Director: Dennis Dugan, Screenwriter: Allan Loeb, Timothy Dowling, Starring: Adam Sandler, Jennifer Aniston, Nicole Kidman, Brooklyn Decker, Bailee Madison, Running time: 110 mins.
Throughout his career Adam Sandler has gotten away with some very bad behaviour thanks to his boyish charm. He makes a point of it in his latest comedy as Danny, a philandering plastic surgeon caught in his own elaborate web of deceit. His aim is to woo swimsuit model Brooklyn Decker (aka Mrs Andy Roddick), but it’s Jennifer Aniston as his homely assistant who represents his true match. She seems better equipped to tolerate the ridiculous plotting, juvenile temper and endless pooh jokes, but anyone else over 15 years old may find that patience wears thin.
You can measure the broadness of the comedy as proportionate to the huge prosthetic nose that Sandler wears at the start. Somehow, his bride-to-be fails to spot it as he peers around a door on the morning of the wedding and overhears her mocking him. After breaking it off (the wedding and the nose), Danny discovers that the wedding ring has another use, as a chick magnet. Unfortunately for Danny, it has the opposite effect on his latest crush Palmer (Decker) who refuses to date a married man. Rather than confess his pick-up technique, he announces his divorce and asks long-suffering assistant Katherine (Aniston) to pose as the ball and chain.

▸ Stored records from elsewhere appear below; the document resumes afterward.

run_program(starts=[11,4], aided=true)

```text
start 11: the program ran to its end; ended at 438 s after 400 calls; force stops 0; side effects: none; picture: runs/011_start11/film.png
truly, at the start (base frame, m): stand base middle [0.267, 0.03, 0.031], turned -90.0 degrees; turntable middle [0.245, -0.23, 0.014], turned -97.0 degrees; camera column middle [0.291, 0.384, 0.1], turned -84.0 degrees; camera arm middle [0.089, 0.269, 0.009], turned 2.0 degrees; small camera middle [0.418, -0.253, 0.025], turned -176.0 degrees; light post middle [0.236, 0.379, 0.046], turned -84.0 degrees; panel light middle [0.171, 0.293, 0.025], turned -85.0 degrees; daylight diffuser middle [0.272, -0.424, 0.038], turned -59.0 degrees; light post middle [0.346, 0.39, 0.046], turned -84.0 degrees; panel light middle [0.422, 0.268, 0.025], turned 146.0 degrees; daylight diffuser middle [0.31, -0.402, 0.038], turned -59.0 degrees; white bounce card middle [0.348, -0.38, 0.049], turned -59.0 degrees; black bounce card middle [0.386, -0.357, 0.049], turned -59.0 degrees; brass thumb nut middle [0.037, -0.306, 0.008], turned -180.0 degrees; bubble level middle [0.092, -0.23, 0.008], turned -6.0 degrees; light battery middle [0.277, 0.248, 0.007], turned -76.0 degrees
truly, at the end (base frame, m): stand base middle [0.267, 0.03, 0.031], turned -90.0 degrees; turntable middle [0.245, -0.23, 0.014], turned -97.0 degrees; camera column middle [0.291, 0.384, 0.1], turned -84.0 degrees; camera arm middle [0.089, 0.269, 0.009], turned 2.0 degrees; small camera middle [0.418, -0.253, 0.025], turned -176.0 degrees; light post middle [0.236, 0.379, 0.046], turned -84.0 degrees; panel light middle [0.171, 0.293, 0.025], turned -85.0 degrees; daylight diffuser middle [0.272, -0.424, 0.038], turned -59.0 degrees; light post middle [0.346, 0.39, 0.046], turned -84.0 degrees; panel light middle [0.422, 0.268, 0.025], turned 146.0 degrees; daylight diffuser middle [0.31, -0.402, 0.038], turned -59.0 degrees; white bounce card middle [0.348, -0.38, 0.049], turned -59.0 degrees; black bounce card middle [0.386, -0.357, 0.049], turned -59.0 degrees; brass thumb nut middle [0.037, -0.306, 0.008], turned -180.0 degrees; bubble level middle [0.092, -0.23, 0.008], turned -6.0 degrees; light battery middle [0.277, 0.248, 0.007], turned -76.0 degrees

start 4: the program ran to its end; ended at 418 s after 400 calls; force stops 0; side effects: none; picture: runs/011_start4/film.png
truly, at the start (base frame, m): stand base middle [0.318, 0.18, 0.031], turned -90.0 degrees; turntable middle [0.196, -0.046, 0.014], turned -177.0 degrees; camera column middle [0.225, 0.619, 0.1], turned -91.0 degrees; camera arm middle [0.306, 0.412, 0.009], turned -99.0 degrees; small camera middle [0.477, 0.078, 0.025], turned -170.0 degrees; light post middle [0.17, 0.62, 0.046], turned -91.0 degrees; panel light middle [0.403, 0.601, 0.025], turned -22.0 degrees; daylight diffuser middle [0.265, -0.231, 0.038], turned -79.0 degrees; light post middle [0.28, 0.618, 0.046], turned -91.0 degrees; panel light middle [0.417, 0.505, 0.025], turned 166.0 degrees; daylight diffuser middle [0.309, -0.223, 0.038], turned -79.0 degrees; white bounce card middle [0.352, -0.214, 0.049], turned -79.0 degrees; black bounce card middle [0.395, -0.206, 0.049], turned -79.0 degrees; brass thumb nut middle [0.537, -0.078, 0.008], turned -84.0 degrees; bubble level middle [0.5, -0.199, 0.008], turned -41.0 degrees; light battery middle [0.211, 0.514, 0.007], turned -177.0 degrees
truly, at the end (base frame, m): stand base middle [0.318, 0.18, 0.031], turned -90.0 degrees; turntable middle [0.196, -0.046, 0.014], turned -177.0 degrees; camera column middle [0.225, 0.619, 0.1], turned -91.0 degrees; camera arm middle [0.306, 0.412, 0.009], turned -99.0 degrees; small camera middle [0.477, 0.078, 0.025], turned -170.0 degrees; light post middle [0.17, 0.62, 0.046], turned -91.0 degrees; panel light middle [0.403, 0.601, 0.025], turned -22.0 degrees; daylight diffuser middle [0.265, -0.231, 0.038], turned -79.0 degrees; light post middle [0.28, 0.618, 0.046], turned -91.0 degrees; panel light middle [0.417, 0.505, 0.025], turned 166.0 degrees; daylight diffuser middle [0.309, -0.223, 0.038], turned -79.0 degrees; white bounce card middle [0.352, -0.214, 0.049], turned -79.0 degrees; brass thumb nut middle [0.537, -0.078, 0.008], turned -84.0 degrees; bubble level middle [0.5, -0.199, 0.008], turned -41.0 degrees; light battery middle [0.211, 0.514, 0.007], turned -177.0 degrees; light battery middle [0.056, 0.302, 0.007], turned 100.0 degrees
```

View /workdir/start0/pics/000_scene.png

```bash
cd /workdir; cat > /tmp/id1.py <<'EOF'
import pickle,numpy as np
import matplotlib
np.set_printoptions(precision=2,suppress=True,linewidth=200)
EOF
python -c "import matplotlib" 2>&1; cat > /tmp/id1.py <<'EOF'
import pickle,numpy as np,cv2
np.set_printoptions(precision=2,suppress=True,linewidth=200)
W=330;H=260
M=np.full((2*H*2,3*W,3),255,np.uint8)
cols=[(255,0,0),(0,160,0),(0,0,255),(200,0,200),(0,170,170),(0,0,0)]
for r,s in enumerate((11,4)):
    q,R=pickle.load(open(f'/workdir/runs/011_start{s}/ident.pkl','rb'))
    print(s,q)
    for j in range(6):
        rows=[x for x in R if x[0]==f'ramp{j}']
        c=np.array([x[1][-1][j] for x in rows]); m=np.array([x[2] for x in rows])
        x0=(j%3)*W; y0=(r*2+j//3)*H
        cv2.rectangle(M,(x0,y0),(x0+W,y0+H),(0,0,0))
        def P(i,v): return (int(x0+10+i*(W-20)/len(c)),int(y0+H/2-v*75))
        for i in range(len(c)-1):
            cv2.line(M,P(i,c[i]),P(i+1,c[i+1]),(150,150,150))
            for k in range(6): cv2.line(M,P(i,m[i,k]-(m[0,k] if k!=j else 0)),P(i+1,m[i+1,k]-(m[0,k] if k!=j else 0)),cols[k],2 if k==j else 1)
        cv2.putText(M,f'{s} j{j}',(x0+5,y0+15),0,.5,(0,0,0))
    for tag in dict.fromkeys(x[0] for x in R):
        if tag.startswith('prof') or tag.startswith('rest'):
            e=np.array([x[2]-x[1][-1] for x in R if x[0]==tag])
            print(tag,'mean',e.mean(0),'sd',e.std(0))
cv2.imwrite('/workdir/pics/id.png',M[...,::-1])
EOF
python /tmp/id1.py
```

It is a ludicrous series of events that eventually has Danny, Palmer, Katherine and her kids (now, ostensibly Danny’s own children) flying off to Hawaii for a group bonding session. Sandler’s comedy crony Nick Swardson also blags himself a ticket posing as Katherine’s geeky Swedish lover Dolph Lundgren (nobody mention Rocky…) and convinces Palmer that he’s a sheep farmer, setting up an episode where he must give mouth-to-mouth to said animal. Alas the gag, like the patient, is woolly and lifeless. Apparently, Sandler is happy to let Swardson do most of the grunt work, though he does get his own cheap laughs by abusing Katherine’s children.
Of course Sandler gets away with knocking around the kids because, being so childlike himself, it seems like fair play. Admittedly, he has a genuine rapport with children (in this case Bailee Madison and Griffin Gluck), which easily outshines his chemistry with Aniston. Scenes where they negotiate the terms of the agreement to pose as his offspring and later, posing for family photos, are the funniest of the film. Aniston comes across more as a mother than a potential lover, frowning at Sandler’s exploits whilst gently showing him the error of his ways. It’s refreshing to see her play a character with minimal neuroses, but she’s given few chances to be funny.
Meanwhile, Nicole Kidman is given licence to go completely OTT as Katherine’s smarmy college pal Devlin. She happens to be staying at the same resort with her high-flying husband (Dave Matthews), tempting Katherine to spin her own yarn of wedded bliss. With so many lies to keep track of, the comedic possibilities should be endless, but instead there are more pratfalls and pooh jokes. A Hawaiian dance-off between Kidman and Aniston should break the monotony, but instead becomes a showcase for more bodily dysfunction. By this stage, director Dennis Dugan has lost the rhythm as well, dragging the story out with unremarkable twists. You may root for Sandler and Aniston to just ‘go with it’, but only so you can be done with it.